What’s a Little Alcohol Taboo Between Friends?
What’s a Little Alcohol Taboo Between Friends?
Kasiri in French Guiana
Our five-month stay in French Guiana was coming to an end, and there was still one more visit we had to make before flying home. My girlfriend Johanna had formed a bond with an indigenous Palikur family from Norino. She would spend long afternoons with them, learning traditional basketwork. Once, she even brought some armadillo meat home.
We met with Jean; his wife, Rosania; and Sarah, one of their daughters, under the wooden shelter where women would make the baskets they would later sell to tourists. But this time, instead of eating there by the fire, we followed them to their home a few hundred yards away. We sat at the plastic table, surrounded by the whole family. We alone were eating: everyone else had eaten before we arrived. As lunch came to an end, Jean opened the huge chest fridge, one of the only pieces of furniture in the room, and took out a plastic soda bottle filled with a milky, grayish liquid: kasiri, he said.
We had only seen kasiri, commonly described as Amerindian beer, on two occasions: at the Kali’na games, a gathering celebrating Amerindian culture, and on our way to Trois-Sauts, a remote village a two-day boat-trip away from the closest road. At the Kali’na games, the kasiri was bright pink, very sour, smoky and slightly sparkling; a delight, frankly. On the second occasion, the skippers on the boat were drinking it and I was not offered any.
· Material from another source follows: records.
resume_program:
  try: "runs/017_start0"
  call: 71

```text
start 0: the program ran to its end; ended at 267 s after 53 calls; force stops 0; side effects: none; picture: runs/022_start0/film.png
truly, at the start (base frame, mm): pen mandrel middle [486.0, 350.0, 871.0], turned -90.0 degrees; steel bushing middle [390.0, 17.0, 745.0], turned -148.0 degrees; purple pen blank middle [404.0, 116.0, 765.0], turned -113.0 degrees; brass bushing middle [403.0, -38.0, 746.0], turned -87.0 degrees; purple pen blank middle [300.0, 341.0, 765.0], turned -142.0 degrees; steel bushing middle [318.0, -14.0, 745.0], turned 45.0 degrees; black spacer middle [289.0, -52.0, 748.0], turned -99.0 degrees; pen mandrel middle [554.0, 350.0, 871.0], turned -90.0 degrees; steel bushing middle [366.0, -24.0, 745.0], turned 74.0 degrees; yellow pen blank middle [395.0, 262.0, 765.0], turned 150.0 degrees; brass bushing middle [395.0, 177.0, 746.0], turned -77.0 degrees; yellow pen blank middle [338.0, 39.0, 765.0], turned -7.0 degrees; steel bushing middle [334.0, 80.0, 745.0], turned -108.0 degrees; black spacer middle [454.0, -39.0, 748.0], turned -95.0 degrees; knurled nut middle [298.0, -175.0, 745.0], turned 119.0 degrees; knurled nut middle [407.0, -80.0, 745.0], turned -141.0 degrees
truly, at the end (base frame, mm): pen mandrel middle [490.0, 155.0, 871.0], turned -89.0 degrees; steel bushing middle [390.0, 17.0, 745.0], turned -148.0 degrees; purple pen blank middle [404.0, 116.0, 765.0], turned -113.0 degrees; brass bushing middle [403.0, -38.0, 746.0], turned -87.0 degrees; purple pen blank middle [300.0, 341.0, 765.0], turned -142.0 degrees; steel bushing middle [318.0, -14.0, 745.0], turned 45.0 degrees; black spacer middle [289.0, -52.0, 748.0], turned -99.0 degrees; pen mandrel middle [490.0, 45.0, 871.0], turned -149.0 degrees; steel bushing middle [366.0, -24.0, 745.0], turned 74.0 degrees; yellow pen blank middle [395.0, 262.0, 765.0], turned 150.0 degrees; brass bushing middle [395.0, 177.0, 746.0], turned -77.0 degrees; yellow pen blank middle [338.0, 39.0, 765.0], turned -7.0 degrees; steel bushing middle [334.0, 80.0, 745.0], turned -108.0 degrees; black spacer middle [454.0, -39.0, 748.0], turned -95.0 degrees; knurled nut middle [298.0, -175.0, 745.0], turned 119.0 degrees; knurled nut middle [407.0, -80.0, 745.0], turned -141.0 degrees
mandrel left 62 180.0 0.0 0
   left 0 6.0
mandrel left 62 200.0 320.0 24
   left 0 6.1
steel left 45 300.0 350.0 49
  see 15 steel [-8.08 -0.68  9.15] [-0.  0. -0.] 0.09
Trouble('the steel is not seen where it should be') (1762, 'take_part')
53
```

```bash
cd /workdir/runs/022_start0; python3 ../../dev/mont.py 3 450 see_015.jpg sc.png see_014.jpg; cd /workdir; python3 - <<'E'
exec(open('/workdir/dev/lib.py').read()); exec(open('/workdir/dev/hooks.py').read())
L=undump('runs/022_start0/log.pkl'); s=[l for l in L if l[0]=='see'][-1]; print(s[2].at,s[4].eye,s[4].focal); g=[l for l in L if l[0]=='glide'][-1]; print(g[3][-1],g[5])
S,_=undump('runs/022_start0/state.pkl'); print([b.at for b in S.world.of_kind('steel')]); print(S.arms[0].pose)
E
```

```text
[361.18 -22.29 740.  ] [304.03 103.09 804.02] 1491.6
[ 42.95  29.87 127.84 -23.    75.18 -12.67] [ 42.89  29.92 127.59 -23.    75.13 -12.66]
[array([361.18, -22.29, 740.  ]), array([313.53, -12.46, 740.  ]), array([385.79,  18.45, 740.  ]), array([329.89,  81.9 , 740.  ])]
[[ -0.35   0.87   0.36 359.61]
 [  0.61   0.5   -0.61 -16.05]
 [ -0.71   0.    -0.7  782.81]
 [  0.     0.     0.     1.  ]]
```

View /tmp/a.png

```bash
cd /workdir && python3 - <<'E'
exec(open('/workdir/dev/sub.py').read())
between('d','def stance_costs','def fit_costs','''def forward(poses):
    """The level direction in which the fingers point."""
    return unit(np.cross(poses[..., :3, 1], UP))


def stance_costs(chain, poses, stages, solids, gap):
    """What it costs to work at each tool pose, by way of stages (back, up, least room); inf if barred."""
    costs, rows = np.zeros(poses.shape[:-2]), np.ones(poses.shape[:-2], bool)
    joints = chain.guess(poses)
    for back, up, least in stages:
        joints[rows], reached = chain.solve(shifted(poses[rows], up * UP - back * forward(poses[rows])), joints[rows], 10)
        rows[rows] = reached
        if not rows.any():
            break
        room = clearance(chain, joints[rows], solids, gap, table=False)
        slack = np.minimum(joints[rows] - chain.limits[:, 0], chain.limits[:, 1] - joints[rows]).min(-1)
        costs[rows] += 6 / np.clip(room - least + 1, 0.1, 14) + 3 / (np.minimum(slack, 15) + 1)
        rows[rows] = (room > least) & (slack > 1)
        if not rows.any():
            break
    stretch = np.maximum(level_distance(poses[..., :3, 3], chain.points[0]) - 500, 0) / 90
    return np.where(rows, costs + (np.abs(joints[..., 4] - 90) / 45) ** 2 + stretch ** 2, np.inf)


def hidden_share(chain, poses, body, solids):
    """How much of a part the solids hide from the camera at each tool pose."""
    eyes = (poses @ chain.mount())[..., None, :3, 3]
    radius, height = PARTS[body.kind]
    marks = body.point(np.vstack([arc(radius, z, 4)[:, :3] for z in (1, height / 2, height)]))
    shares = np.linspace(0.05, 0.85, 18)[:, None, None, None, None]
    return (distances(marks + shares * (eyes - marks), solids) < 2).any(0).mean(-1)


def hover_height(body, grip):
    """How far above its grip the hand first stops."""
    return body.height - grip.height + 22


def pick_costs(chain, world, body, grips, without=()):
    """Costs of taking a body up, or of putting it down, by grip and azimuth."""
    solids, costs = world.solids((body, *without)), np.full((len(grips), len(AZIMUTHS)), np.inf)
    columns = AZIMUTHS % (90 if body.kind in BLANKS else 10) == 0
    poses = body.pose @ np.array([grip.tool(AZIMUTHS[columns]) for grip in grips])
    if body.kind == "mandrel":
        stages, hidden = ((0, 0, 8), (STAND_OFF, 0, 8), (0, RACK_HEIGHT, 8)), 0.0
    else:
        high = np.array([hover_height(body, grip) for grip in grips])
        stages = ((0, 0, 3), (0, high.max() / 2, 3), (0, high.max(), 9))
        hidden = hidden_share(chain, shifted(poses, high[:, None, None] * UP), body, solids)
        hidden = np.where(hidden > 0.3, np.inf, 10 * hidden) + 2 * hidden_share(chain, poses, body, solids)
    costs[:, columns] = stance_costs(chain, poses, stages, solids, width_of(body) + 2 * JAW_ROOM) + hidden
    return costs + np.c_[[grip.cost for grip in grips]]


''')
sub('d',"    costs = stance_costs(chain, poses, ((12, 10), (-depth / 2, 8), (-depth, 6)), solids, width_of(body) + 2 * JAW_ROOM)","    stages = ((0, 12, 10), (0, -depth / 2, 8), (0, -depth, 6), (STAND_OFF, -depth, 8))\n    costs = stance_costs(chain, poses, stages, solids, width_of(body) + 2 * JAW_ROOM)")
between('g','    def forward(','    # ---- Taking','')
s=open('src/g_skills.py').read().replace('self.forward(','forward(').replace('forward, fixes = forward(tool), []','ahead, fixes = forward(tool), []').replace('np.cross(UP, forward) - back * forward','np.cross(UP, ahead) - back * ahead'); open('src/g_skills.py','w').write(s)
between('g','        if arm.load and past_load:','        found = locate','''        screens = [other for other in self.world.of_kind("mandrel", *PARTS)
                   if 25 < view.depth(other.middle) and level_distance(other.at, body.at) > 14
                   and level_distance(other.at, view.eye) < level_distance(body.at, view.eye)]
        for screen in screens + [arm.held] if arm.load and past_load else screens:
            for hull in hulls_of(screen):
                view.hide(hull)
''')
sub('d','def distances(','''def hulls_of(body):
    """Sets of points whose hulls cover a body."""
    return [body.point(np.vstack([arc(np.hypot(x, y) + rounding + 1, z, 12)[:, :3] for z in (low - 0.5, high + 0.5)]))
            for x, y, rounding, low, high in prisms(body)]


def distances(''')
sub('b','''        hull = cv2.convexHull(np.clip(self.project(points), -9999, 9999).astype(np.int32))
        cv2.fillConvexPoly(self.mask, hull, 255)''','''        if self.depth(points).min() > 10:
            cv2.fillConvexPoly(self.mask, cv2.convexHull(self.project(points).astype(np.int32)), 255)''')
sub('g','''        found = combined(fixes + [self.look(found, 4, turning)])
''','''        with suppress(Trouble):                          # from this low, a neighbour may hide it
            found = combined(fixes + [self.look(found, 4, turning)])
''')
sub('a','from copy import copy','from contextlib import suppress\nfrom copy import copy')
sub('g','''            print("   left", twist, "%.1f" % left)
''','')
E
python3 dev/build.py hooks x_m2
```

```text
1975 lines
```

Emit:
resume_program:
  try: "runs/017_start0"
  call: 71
We asked Jean where his kasiri came from. We knew that most of the village’s inhabitants had given up their traditional beliefs about 20 years earlier and had embraced Evangelicalism, which forbids alcohol. Jean told us that, knowing we would be keen on trying it, he had bought a bottle from a neighbor. He poured some into our glasses and into his own. The three of us shared a drink, and then it was time to leave. Rosania had made us seed jewelry, and Jean had us try on the feather crown he once wore as the village’s chief. Those items, too, were taboo under their new faith, but fortunately, the desire to share a good time with new friends was stronger.